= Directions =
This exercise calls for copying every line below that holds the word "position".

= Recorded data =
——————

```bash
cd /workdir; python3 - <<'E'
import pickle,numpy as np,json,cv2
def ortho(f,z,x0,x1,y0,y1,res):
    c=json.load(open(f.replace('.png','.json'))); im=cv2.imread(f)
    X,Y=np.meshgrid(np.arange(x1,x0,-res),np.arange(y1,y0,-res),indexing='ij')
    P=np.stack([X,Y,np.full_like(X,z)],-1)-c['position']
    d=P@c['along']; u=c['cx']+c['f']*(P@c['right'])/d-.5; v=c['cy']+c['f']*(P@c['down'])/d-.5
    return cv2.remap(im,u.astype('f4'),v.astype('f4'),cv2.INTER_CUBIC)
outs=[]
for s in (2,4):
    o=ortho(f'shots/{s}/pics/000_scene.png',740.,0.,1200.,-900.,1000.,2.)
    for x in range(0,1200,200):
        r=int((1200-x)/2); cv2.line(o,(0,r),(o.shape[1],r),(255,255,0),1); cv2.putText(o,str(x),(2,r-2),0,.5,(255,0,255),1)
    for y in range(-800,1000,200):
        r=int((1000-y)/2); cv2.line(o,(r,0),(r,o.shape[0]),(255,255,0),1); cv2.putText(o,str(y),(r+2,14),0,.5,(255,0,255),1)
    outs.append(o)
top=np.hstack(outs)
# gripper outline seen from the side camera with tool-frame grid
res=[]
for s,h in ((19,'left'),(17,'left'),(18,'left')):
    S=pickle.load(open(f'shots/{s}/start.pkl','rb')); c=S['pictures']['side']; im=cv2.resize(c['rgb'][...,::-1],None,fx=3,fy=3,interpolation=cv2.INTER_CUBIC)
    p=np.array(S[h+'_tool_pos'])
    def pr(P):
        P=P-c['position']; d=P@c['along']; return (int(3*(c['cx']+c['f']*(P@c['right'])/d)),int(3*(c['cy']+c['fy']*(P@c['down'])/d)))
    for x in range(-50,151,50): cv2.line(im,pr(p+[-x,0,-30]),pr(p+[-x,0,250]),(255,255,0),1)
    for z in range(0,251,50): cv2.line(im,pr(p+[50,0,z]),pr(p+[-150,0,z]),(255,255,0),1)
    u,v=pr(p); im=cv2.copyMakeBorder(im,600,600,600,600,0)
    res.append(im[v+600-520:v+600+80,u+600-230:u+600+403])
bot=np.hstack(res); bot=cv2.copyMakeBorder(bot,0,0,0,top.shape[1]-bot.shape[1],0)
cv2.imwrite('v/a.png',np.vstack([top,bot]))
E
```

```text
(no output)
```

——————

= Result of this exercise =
    P=np.stack([X,Y,np.full_like(X,z)],-1)-c['position']
        P=P-c['position']; d=P@c['along']; return (int(3*(c['cx']+c['f']*(P@c['right'])/d)),int(3*(c['cy']+c['fy']*(P@c['down'])/d)))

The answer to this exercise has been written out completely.